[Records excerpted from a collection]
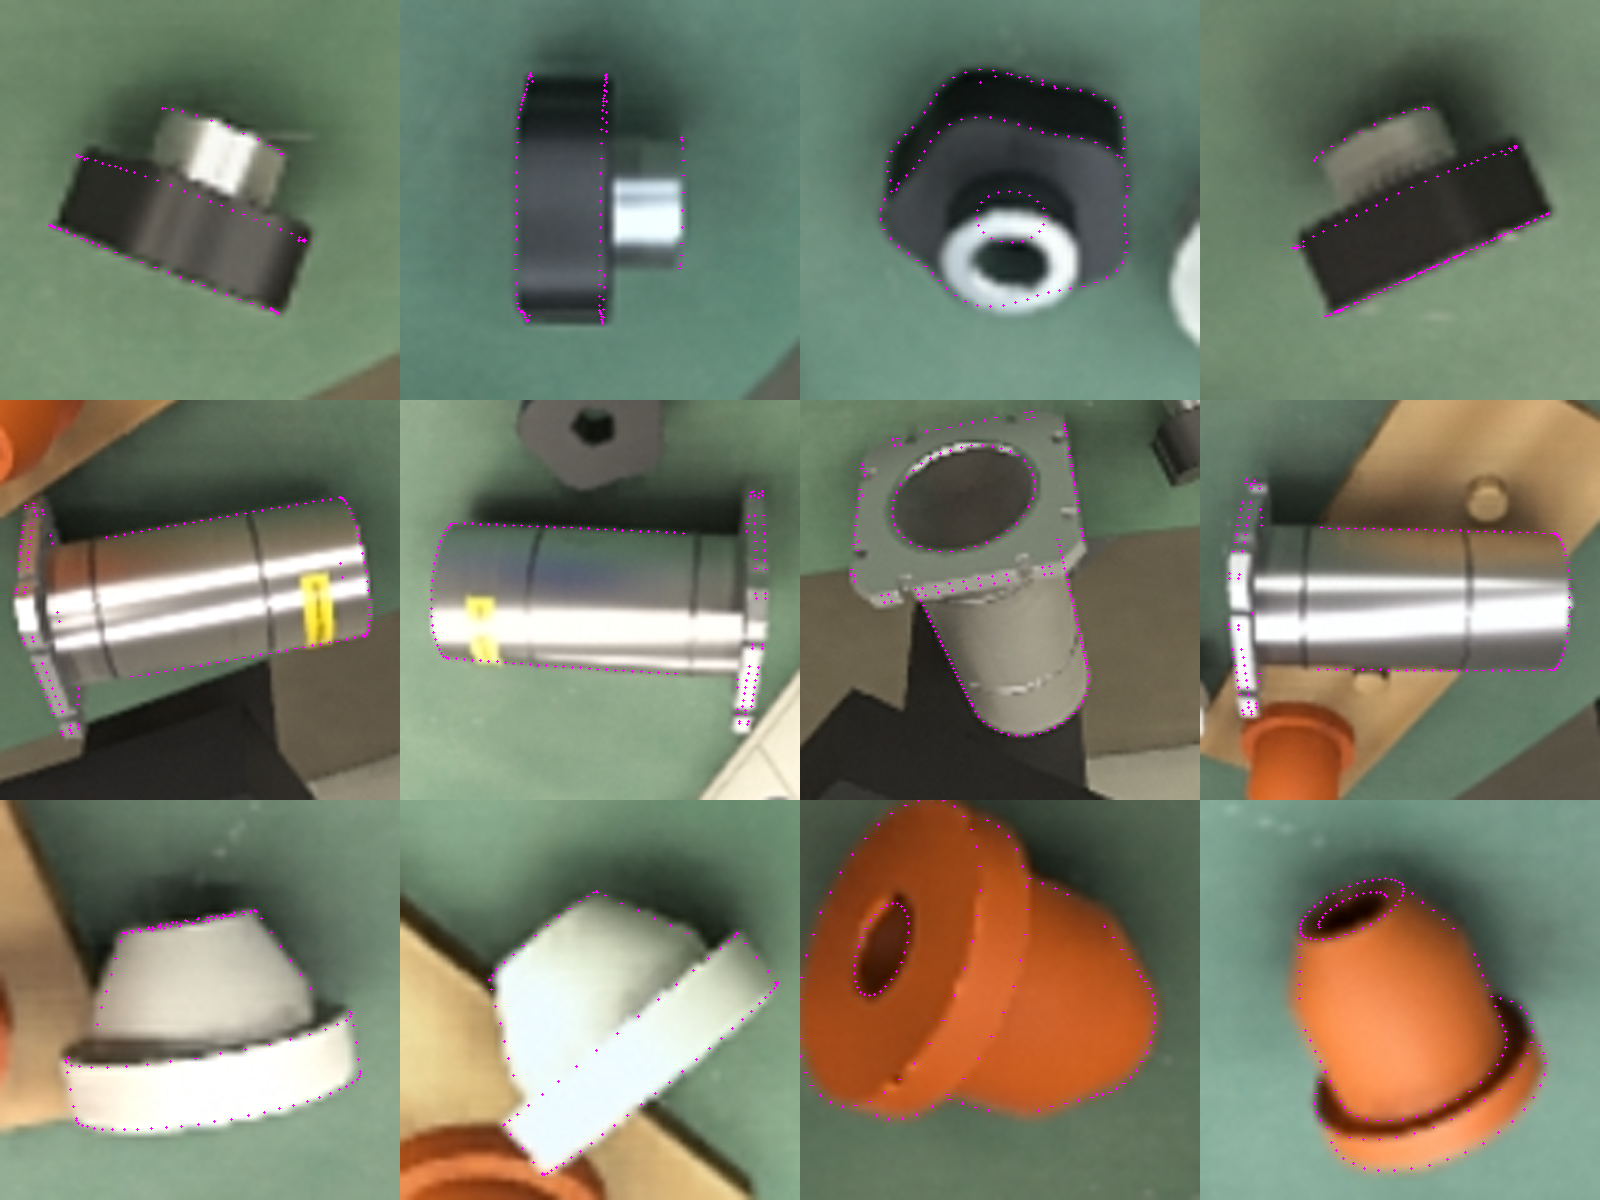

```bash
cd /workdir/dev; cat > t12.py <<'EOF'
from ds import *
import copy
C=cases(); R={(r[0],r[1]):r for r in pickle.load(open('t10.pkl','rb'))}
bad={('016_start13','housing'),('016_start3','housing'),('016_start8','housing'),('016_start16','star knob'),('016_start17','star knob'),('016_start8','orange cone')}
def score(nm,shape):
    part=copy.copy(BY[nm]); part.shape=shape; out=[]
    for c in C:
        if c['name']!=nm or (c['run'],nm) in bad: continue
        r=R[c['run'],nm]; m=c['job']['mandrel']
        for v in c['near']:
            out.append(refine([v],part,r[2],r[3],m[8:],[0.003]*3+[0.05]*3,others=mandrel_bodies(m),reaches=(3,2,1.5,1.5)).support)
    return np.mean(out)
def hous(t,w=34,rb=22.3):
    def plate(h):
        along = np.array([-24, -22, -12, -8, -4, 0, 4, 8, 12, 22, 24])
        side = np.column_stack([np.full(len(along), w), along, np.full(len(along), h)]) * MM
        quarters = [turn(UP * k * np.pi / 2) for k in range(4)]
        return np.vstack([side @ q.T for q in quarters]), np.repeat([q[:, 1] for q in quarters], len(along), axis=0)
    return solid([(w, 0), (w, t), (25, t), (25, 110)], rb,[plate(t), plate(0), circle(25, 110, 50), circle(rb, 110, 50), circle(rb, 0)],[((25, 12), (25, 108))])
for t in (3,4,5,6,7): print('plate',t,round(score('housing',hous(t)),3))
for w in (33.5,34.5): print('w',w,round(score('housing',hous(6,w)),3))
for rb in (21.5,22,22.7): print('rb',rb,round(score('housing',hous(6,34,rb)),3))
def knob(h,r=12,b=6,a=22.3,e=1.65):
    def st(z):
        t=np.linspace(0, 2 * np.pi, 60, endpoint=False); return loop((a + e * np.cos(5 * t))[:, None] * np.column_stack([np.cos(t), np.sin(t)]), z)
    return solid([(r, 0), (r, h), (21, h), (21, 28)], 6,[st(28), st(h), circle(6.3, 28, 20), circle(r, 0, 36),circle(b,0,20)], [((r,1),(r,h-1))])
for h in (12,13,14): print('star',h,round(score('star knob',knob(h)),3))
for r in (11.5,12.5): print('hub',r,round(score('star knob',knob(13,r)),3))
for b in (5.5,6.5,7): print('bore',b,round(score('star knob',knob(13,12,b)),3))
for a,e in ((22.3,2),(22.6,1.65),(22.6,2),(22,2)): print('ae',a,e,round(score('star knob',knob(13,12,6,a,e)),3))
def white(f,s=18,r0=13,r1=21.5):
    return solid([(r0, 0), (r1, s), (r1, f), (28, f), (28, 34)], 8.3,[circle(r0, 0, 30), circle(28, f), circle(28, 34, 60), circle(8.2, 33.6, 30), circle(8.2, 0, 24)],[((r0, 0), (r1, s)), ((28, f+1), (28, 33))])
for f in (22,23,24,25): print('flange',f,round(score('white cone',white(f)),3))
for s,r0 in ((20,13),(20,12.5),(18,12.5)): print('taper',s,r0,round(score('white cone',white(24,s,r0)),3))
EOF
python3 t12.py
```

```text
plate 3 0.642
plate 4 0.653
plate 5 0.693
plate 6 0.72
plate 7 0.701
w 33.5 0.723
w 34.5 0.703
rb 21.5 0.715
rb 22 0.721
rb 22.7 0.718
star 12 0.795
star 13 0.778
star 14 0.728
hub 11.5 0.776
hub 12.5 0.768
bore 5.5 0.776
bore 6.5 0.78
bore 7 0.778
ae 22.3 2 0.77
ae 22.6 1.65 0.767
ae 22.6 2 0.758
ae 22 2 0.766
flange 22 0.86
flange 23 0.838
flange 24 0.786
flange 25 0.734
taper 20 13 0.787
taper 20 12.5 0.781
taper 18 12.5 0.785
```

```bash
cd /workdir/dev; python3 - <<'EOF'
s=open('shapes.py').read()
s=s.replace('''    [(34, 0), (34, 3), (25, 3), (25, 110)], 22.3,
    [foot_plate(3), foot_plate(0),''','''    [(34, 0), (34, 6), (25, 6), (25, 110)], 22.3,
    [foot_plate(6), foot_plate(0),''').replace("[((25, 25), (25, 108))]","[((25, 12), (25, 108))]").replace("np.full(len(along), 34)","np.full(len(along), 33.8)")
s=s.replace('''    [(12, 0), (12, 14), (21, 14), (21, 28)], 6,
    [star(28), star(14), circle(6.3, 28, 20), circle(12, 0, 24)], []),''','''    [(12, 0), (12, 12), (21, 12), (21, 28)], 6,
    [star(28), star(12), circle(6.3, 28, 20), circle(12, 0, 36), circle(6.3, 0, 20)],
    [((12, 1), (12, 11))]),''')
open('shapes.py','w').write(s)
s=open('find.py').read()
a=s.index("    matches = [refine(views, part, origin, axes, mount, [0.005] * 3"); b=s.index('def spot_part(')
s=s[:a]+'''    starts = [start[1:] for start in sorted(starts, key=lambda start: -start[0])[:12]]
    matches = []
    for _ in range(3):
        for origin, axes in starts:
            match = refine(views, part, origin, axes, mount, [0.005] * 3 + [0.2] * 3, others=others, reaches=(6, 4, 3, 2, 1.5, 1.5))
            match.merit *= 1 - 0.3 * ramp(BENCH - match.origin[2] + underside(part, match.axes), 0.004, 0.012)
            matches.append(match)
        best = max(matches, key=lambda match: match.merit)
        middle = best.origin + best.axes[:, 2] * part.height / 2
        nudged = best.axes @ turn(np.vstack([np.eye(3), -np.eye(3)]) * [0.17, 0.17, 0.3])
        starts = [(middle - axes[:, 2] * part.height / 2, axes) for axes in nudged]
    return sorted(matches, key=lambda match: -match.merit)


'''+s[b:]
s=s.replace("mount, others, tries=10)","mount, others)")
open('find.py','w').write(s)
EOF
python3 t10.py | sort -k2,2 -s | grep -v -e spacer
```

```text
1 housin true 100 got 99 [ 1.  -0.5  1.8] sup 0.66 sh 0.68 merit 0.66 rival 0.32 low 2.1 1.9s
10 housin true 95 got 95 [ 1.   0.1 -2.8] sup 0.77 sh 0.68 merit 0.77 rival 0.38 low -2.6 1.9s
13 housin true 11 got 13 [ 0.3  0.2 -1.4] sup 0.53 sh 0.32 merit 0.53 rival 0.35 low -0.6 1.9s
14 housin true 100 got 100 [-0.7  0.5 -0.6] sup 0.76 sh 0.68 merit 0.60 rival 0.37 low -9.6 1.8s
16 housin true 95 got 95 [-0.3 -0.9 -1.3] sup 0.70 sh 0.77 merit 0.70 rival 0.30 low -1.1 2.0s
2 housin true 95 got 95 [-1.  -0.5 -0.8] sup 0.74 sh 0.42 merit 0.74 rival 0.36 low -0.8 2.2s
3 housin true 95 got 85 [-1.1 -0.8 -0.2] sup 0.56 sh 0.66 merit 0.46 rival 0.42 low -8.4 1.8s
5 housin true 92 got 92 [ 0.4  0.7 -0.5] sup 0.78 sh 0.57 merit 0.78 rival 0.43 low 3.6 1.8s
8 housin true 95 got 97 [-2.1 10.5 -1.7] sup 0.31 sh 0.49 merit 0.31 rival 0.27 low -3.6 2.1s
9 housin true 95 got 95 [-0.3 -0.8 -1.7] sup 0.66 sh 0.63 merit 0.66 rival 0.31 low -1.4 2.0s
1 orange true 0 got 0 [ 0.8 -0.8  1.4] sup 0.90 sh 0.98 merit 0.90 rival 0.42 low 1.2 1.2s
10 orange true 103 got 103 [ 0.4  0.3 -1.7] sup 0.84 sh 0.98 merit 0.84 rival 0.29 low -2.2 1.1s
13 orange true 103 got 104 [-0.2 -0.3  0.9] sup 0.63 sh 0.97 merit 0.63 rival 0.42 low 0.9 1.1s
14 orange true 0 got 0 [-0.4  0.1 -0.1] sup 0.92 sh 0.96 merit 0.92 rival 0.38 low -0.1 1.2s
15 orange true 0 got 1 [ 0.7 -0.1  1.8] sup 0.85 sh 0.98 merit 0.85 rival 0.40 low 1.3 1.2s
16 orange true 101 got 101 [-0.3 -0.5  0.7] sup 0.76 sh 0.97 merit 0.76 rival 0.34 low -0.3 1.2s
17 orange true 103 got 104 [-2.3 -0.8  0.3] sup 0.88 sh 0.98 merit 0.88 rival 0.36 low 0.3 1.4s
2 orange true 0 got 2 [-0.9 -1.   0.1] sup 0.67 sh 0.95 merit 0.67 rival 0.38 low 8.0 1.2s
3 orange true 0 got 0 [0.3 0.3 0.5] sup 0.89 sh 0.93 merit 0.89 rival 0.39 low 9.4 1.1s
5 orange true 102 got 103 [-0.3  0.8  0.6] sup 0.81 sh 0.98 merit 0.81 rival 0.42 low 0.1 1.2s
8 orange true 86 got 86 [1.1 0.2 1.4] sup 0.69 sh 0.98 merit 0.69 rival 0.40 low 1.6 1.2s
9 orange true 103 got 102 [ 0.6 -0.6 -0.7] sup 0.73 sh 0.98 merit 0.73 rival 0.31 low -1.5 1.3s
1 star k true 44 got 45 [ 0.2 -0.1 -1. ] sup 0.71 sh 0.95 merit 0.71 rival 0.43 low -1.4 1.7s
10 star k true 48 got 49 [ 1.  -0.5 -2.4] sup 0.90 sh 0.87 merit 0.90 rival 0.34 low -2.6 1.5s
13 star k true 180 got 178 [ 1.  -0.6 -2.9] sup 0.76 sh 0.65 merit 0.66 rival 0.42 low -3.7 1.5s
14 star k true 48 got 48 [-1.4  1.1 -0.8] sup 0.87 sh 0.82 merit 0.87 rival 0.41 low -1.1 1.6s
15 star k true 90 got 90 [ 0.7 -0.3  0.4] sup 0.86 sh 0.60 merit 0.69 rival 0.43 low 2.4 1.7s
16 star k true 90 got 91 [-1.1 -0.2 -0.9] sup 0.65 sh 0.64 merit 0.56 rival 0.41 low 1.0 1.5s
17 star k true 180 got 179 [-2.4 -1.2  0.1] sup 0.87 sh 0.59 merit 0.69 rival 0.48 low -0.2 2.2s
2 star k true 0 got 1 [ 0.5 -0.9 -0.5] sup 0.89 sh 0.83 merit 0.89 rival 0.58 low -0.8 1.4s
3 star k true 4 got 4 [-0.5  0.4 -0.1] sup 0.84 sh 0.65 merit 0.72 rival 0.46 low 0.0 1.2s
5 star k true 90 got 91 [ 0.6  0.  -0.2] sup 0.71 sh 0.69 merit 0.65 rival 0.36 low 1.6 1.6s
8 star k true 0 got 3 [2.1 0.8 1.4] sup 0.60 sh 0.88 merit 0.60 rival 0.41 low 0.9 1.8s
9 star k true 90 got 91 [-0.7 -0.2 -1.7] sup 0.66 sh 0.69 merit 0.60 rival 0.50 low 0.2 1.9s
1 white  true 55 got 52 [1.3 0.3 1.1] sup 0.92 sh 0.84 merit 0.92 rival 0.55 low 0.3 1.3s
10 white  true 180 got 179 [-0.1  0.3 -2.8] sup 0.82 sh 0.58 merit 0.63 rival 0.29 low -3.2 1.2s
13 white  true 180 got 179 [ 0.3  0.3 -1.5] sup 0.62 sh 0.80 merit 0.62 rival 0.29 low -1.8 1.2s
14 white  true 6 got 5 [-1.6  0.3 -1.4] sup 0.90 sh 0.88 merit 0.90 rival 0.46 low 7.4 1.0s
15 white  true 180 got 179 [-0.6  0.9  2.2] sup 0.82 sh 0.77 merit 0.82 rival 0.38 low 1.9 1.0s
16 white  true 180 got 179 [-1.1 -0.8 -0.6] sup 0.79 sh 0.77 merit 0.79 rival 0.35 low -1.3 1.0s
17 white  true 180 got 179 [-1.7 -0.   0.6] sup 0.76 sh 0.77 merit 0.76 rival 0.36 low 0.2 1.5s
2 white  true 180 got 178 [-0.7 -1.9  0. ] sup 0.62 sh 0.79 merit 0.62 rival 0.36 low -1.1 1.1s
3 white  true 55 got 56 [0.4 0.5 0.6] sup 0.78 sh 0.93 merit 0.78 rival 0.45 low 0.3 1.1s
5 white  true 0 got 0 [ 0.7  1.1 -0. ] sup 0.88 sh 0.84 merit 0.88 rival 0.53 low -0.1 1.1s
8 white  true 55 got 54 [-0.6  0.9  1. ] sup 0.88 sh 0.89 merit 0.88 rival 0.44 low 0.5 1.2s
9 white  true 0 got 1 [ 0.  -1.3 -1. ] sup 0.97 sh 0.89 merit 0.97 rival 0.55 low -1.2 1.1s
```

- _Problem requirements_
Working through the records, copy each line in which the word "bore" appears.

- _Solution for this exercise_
for b in (5.5,6.5,7): print('bore',b,round(score('star knob',knob(13,12,b)),3))
bore 5.5 0.776
bore 6.5 0.78
bore 7 0.778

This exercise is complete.